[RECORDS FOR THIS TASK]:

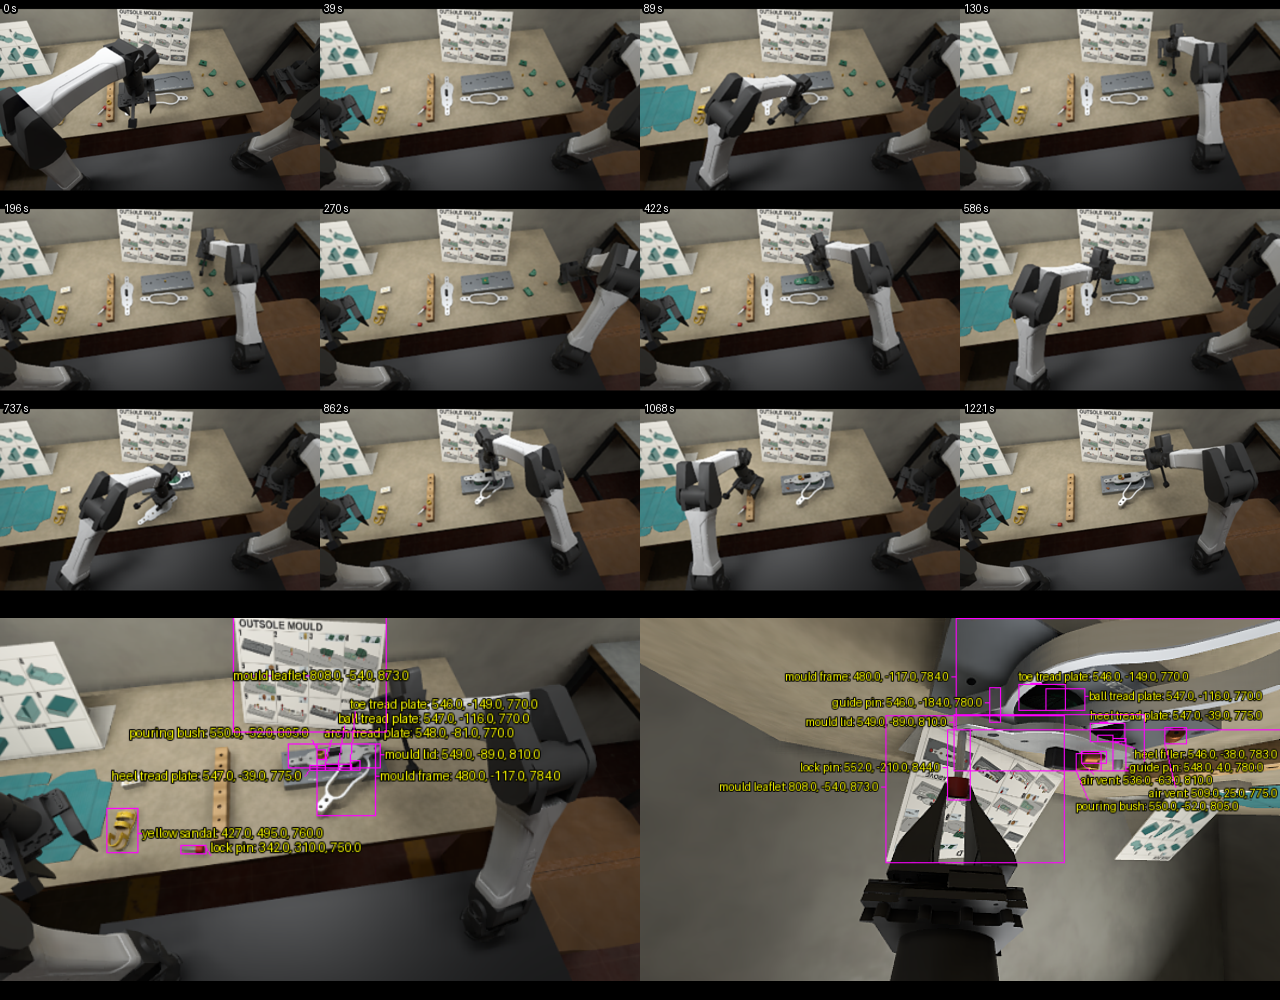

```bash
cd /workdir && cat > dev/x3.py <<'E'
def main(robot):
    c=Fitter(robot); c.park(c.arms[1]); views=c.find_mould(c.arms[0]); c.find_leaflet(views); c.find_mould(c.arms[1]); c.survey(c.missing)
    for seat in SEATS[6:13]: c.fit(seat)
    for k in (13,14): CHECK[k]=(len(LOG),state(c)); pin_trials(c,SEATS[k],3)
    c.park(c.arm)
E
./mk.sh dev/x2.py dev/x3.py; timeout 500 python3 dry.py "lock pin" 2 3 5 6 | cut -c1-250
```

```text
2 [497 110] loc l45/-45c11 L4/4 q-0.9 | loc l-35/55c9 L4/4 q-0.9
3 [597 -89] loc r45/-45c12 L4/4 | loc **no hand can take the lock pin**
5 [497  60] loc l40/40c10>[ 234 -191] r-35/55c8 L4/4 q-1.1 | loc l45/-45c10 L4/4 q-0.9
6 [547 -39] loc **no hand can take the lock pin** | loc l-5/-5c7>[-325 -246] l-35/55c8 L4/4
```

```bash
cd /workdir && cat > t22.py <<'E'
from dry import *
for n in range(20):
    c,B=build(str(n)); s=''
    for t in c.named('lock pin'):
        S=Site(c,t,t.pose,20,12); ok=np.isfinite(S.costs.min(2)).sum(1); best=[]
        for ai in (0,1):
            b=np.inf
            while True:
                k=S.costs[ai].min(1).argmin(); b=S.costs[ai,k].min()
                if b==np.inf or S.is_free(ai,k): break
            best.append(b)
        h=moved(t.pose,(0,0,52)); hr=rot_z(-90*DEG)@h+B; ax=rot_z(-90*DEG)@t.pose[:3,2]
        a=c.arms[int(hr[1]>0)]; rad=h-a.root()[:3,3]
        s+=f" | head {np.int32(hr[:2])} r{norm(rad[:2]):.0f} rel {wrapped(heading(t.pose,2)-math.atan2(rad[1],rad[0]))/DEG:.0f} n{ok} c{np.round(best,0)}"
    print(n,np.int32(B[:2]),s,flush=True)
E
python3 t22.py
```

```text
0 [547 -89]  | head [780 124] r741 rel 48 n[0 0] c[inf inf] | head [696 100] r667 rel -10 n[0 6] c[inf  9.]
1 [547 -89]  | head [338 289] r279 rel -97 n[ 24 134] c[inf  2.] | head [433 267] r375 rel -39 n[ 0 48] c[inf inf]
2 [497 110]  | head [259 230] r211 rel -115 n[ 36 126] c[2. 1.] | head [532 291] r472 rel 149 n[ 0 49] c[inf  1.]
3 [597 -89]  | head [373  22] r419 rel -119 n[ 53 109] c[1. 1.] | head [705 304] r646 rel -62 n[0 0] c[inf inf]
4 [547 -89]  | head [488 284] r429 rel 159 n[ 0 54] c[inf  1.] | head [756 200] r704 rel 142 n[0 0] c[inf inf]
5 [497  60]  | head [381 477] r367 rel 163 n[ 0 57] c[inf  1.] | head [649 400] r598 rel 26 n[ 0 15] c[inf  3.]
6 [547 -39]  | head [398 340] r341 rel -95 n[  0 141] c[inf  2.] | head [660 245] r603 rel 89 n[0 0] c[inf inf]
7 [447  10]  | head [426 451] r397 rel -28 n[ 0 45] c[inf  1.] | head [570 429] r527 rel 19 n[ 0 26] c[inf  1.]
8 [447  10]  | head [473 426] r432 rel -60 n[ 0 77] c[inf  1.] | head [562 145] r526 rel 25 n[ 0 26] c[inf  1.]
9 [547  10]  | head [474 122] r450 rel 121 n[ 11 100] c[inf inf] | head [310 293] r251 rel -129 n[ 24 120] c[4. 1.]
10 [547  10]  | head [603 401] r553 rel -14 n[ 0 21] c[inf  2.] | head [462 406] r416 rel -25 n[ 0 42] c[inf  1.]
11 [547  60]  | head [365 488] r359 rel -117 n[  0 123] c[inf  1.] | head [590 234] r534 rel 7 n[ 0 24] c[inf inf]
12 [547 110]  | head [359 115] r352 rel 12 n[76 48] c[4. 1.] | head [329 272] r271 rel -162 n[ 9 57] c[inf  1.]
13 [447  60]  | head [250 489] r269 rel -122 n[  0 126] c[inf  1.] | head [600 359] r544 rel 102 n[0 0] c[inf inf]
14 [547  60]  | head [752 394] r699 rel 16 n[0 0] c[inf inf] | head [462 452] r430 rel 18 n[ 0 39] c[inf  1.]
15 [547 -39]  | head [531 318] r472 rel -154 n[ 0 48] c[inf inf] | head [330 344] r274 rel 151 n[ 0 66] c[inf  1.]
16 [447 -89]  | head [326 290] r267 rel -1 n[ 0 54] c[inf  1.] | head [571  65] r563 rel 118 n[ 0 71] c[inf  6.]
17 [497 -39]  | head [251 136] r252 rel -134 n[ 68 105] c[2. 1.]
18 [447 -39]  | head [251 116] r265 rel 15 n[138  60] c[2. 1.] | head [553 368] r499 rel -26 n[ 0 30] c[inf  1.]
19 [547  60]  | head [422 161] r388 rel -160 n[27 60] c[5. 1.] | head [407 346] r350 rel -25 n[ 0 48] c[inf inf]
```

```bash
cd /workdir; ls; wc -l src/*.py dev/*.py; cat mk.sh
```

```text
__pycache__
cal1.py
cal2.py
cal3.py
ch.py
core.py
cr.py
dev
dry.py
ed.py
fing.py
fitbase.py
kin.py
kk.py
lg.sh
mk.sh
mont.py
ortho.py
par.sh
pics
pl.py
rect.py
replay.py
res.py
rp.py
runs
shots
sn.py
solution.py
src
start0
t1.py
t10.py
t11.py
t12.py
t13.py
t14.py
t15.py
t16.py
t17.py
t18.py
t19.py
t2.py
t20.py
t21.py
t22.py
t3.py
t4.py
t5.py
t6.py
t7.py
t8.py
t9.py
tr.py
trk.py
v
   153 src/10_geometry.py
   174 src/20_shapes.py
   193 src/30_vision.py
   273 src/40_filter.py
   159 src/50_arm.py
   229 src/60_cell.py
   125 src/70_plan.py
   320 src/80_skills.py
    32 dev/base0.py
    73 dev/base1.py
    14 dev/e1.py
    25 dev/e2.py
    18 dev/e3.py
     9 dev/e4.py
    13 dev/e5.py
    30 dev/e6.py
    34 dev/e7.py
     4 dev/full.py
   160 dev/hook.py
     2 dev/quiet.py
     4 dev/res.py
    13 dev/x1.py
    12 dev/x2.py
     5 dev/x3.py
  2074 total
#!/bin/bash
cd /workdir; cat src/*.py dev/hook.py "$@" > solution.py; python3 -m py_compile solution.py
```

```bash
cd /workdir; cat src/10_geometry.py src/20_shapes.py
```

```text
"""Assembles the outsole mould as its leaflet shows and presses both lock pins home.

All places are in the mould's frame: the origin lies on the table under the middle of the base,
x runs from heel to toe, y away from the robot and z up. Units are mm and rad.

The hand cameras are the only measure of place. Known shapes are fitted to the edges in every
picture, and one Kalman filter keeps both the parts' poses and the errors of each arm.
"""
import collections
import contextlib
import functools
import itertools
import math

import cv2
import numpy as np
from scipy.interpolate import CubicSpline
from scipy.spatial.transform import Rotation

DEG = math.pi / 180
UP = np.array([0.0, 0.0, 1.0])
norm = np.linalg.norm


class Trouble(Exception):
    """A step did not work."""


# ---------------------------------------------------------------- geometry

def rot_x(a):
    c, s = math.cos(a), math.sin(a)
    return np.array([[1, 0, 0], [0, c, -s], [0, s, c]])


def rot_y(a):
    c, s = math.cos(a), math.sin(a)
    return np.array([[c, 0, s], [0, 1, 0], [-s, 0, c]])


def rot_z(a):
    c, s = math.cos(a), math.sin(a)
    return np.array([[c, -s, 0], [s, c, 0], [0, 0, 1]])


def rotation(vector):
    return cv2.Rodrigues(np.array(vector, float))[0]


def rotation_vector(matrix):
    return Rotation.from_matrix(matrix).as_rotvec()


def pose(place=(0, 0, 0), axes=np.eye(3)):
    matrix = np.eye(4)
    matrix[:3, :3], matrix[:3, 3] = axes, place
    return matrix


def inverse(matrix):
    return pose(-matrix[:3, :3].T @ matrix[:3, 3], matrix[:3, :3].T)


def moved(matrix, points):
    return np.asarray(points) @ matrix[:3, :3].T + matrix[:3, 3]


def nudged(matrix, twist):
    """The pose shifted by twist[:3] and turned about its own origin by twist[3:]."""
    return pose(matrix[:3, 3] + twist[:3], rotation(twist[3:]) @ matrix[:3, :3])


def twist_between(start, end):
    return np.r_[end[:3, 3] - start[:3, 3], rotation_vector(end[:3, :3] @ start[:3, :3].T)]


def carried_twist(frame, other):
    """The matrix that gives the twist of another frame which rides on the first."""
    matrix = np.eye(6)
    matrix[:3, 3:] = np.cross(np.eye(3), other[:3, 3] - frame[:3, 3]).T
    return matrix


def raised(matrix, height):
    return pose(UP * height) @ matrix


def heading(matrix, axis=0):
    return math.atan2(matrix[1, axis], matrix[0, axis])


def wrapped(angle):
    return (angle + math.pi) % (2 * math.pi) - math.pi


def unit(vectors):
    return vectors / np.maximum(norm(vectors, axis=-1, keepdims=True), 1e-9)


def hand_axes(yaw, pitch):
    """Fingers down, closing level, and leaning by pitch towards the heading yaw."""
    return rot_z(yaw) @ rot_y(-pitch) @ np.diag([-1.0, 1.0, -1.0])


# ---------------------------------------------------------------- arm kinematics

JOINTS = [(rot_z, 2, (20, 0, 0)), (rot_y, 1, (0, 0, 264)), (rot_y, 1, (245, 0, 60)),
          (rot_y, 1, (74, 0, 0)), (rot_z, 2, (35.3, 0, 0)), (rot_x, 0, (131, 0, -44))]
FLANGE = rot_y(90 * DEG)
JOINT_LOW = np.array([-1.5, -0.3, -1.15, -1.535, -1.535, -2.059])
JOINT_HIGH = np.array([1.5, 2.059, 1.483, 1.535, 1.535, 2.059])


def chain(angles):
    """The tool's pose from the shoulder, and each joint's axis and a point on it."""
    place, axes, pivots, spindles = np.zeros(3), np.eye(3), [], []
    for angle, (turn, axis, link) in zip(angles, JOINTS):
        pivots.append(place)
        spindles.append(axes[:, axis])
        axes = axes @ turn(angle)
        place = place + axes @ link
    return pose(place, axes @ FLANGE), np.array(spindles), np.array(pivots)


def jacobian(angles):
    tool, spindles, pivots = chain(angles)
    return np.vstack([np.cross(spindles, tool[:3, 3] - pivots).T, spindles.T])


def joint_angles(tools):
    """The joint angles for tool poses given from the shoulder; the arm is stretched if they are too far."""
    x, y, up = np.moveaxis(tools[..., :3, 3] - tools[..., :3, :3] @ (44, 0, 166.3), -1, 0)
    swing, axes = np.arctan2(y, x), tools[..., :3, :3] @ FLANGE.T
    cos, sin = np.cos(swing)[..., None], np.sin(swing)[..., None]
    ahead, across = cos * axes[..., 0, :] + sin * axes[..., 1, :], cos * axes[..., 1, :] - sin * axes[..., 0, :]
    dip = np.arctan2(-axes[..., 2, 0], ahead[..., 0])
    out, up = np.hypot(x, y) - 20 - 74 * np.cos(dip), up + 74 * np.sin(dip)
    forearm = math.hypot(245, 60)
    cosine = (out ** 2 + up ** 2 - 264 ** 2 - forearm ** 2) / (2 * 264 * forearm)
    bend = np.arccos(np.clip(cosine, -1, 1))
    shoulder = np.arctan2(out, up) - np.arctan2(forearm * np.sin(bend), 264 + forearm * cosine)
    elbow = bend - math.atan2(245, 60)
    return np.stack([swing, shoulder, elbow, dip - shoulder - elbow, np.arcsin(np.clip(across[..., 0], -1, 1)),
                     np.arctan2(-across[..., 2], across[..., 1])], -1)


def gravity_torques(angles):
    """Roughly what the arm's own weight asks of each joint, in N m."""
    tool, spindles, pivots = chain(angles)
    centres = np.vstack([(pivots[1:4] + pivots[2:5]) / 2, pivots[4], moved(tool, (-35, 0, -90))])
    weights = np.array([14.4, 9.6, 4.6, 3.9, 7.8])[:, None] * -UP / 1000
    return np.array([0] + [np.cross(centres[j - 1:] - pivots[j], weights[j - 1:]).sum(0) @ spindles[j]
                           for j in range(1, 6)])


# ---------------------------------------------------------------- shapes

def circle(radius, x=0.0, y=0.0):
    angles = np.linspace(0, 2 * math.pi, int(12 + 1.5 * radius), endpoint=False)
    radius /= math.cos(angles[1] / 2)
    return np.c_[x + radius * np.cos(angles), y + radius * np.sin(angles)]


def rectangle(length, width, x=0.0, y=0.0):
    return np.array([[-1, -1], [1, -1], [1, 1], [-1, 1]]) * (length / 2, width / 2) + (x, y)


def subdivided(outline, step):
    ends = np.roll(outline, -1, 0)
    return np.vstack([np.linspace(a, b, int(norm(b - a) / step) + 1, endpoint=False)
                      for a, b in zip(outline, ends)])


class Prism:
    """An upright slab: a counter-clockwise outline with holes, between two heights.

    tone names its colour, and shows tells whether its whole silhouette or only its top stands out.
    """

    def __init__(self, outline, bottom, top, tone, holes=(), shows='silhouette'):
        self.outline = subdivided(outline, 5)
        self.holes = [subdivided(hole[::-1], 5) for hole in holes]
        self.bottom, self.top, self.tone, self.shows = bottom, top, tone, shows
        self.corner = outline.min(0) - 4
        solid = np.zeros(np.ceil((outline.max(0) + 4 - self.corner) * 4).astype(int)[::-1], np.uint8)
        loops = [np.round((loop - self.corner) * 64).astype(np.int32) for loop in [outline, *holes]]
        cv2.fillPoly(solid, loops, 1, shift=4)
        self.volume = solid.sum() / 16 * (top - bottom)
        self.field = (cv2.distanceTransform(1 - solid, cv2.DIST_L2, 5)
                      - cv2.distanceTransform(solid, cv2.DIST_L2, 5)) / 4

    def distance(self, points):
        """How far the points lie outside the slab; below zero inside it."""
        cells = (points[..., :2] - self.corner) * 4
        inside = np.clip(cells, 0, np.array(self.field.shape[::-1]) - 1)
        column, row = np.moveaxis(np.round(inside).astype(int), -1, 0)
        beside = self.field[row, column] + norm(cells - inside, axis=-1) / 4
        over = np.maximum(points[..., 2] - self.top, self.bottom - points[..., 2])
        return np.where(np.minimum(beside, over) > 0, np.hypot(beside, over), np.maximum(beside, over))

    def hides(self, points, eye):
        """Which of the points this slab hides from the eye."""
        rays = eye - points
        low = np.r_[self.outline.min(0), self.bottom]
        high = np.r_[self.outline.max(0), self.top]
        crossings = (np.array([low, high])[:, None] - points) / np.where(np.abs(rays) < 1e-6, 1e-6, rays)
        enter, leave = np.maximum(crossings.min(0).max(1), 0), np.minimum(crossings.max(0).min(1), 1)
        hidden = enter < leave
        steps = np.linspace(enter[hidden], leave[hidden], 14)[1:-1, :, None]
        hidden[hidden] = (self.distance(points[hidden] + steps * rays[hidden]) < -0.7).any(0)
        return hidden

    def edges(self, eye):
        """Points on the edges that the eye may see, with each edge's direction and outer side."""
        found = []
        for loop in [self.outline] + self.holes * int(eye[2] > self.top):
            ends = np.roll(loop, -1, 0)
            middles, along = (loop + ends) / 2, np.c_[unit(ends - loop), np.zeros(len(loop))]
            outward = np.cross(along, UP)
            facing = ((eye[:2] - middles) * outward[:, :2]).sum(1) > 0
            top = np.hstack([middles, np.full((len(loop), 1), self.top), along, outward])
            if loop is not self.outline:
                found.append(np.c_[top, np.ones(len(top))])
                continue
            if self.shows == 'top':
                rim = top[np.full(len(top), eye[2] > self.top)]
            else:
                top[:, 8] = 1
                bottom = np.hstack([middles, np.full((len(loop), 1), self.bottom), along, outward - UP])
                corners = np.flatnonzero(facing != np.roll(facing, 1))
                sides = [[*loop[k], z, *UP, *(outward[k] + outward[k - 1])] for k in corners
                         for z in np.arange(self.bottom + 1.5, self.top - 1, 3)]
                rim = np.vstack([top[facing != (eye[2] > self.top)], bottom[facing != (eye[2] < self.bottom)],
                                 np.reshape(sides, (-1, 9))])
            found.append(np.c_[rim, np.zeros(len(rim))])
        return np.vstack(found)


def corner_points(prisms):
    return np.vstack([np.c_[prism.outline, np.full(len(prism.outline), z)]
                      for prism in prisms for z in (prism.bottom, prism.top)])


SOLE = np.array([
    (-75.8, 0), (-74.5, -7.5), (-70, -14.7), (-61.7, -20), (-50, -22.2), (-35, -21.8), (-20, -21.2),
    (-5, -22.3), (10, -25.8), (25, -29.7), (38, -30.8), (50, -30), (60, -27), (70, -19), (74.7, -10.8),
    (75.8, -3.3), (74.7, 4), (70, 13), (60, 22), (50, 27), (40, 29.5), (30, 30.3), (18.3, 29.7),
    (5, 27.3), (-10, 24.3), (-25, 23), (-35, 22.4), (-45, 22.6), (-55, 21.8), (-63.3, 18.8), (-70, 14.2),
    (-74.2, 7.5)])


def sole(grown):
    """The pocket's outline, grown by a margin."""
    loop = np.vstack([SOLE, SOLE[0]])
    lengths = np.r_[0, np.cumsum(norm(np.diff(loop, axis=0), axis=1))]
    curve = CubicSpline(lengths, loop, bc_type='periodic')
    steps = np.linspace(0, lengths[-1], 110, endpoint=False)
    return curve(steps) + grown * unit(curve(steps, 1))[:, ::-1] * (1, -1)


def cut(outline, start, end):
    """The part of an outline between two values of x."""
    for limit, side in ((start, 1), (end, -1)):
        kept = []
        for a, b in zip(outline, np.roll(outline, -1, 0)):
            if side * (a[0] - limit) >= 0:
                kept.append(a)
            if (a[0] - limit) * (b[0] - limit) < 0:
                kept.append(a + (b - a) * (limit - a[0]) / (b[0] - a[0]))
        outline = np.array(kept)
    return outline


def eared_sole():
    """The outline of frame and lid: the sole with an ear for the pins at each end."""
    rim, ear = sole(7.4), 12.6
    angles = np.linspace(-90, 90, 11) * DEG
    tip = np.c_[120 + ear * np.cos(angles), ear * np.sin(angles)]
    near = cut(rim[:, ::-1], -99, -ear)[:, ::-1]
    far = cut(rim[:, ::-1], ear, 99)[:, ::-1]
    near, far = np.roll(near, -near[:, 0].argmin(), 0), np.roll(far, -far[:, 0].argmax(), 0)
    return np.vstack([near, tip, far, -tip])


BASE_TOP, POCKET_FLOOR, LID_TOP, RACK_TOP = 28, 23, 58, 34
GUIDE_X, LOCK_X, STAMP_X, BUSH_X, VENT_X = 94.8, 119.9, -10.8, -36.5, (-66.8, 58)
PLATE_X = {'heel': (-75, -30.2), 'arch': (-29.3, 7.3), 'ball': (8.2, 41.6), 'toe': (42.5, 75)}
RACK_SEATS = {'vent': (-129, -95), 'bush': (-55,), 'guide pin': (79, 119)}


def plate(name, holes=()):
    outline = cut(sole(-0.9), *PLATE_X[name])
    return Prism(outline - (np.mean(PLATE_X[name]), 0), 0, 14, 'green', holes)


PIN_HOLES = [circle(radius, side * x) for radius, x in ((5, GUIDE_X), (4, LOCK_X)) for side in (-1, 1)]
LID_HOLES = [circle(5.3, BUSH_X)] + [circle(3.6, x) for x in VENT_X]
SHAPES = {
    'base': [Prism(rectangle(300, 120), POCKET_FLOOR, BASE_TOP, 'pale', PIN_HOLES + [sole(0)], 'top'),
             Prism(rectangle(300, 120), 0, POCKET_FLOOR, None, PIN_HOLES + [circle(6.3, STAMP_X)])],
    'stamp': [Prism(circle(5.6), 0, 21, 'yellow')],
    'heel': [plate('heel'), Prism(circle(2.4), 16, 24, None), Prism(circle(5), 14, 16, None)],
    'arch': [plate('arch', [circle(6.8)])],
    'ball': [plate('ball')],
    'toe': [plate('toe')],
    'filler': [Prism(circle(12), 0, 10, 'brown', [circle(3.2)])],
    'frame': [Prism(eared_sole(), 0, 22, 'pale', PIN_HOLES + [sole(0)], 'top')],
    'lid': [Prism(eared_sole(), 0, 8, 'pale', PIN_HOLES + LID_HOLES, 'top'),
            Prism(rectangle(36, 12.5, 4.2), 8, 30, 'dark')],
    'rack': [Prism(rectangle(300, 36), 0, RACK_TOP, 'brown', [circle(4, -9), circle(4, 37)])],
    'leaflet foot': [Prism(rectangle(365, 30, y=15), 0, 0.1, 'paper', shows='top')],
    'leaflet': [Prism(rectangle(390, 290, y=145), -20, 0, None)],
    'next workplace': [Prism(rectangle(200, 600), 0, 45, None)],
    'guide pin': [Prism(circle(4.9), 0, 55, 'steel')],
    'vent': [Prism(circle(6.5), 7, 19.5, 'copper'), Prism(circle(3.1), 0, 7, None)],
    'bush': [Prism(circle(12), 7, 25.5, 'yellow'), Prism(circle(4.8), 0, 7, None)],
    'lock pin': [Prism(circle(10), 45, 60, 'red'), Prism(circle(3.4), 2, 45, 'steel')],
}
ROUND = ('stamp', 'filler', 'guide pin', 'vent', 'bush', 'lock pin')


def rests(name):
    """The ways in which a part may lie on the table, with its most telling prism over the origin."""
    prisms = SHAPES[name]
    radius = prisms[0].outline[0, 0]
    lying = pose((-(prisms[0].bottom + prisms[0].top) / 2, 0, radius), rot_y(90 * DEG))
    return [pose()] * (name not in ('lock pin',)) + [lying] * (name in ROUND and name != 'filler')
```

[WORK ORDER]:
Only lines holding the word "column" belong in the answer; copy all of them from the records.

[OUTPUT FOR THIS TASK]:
        column, row = np.moveaxis(np.round(inside).astype(int), -1, 0)
        beside = self.field[row, column] + norm(cells - inside, axis=-1) / 4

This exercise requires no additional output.